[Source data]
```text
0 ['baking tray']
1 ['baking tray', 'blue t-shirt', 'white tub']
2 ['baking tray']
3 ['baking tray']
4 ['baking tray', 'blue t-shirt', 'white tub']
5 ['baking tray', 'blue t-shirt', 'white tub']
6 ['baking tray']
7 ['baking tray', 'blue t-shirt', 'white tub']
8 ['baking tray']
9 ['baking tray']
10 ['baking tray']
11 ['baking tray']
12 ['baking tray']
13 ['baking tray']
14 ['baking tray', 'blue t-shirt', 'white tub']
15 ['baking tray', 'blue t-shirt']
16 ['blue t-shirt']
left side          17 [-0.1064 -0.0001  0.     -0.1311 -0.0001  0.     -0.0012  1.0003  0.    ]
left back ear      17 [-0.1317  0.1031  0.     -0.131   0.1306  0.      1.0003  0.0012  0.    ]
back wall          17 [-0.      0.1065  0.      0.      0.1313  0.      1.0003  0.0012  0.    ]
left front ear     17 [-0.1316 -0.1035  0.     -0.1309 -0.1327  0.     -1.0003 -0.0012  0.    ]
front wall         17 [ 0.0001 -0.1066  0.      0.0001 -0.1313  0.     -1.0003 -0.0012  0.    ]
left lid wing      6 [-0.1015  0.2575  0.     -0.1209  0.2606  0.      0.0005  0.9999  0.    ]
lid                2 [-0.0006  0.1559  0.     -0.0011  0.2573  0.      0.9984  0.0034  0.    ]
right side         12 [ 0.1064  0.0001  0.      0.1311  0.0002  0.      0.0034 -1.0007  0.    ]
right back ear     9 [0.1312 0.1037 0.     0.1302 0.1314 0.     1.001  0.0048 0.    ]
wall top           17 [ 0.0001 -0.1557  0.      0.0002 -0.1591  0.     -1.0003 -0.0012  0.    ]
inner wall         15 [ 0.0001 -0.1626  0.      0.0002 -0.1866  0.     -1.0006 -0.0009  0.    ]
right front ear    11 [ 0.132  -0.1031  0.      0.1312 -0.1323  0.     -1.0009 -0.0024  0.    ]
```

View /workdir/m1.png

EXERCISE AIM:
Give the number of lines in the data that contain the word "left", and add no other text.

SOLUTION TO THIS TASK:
4